Cette mort fait néanmoins écho aux tristes observations de Charline, infirmière à l’origine du blog C’est l’infirmière qui dans le texte d’un manifeste qui vient d’être lancé remarque amère : « Il y aura toujours des infirmières pour remplacer celles qui se tuent, celles qui s’arrêtent, celles qui s’épuisent » et qui poursuit : « Les récents suicides d’infirmiers en sont la preuve, aujourd’hui on meurt parfois de vous soigner ». Au côté de Charline, trois autres infirmières, Corinne (à l’origine du blog La seringue atomique), Myriam (dont le blog est La petite infirmière) et Peggy (auteur de Les petites histoires de Mlle Peggy), signent le manifeste des 600 000, destiné à mettre en lumière les difficultés quotidiennes des infirmières, quel que soit leur mode d’exercice. Le manifeste met en effet en avant quatre témoignages, d’un étudiant, d’une infirmière dans une petite clinique privée, d’une infirmière libérale et d’une infirmière hospitalière qui toutes partagent la même fatigue et la même inquiétude pour l’avenir.

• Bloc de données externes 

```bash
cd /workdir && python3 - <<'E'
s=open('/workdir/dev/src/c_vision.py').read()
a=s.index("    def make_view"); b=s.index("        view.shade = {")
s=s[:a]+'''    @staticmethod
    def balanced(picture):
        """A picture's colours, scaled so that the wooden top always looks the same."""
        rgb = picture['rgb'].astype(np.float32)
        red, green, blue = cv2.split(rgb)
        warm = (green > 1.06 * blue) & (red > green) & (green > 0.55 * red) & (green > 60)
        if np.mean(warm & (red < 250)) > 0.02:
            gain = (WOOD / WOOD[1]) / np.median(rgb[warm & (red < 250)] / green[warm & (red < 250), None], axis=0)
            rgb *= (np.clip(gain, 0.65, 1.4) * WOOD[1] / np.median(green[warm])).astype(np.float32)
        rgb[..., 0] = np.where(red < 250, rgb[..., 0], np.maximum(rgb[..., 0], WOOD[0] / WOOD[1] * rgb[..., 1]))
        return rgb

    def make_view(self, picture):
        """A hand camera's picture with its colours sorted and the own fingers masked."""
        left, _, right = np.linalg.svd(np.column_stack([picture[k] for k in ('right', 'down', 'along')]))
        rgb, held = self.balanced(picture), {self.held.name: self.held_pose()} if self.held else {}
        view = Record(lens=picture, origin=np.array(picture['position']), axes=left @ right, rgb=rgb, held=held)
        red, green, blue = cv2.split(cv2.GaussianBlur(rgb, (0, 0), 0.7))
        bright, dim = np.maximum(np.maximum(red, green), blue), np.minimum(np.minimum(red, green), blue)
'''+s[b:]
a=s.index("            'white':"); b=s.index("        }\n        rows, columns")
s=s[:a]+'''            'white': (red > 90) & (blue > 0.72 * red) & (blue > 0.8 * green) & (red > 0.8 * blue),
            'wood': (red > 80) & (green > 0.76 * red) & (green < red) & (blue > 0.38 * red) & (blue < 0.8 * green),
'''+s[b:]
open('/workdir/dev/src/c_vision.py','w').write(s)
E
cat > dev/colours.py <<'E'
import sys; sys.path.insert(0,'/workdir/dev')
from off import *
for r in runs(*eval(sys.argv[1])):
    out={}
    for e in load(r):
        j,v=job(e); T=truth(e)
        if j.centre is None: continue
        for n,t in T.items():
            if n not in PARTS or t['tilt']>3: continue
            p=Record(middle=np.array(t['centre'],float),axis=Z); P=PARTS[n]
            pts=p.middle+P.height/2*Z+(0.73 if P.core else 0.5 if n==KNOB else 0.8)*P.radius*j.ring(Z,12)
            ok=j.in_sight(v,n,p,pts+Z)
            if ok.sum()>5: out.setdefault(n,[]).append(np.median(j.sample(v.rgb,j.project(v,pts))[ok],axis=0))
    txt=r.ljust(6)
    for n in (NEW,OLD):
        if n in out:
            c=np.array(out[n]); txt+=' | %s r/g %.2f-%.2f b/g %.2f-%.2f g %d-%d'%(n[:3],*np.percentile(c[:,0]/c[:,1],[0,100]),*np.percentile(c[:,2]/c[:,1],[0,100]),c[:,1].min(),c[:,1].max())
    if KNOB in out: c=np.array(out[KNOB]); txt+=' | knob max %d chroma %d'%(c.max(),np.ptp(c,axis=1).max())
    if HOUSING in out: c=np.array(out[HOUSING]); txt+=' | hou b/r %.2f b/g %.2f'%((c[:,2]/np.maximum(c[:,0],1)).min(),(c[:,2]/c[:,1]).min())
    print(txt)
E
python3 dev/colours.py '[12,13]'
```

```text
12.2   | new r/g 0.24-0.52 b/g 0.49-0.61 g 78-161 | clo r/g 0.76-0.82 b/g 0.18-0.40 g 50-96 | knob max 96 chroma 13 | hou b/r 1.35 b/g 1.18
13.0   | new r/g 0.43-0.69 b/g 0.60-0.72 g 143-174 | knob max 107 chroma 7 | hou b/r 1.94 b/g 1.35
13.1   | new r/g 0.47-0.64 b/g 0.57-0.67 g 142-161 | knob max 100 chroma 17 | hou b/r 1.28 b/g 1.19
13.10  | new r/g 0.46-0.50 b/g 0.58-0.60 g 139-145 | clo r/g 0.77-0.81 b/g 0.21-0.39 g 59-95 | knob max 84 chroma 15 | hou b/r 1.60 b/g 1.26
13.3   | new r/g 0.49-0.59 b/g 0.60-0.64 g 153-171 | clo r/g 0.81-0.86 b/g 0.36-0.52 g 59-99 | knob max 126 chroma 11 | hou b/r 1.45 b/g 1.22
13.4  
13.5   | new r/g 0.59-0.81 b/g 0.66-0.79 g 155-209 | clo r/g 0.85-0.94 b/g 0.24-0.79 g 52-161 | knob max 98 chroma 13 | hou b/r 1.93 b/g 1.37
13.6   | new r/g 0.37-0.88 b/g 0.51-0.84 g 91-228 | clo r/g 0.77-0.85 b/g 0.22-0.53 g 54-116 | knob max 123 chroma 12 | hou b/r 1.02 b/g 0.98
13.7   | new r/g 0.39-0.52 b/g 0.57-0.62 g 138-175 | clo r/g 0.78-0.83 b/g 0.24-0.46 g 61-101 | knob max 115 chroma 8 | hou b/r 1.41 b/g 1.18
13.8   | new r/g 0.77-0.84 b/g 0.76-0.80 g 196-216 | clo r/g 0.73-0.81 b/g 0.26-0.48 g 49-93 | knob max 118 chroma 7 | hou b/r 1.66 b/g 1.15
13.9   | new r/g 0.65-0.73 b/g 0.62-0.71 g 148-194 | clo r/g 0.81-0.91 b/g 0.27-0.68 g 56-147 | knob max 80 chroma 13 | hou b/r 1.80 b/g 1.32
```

Le jeune étudiant constate ainsi par exemple que durant sa formation il a « eu le sentiment confus de boucher des trous, de colmater des brèches, de plâtrer du mieux que je pouvais et ce, avec un professionnalisme plus qu’hasardeux ». De son côté, Juliette, infirmière dans une clinique de province marque combien les conditions de travail actuelles mettent en péril la sécurité des patients et attisent les angoisses des infirmières. « Tous les jours, j’ai peur de me tromper, de commettre l’irréparable parce que soigner dans les conditions actuelles ressemble davantage à du travail à la chaîne » indique-t-elle. Pour sa part, Lou, infirmière libérale évoque son activité quasi quotidienne, où le repos est exclu, tandis que sa rémunération ne connaît aucune évolution. « Quinze ans à recevoir des honoraires dont le prix moyen est de cinq euros et qui n’a quasiment pas augmenté depuis trente ans », résume-t-elle.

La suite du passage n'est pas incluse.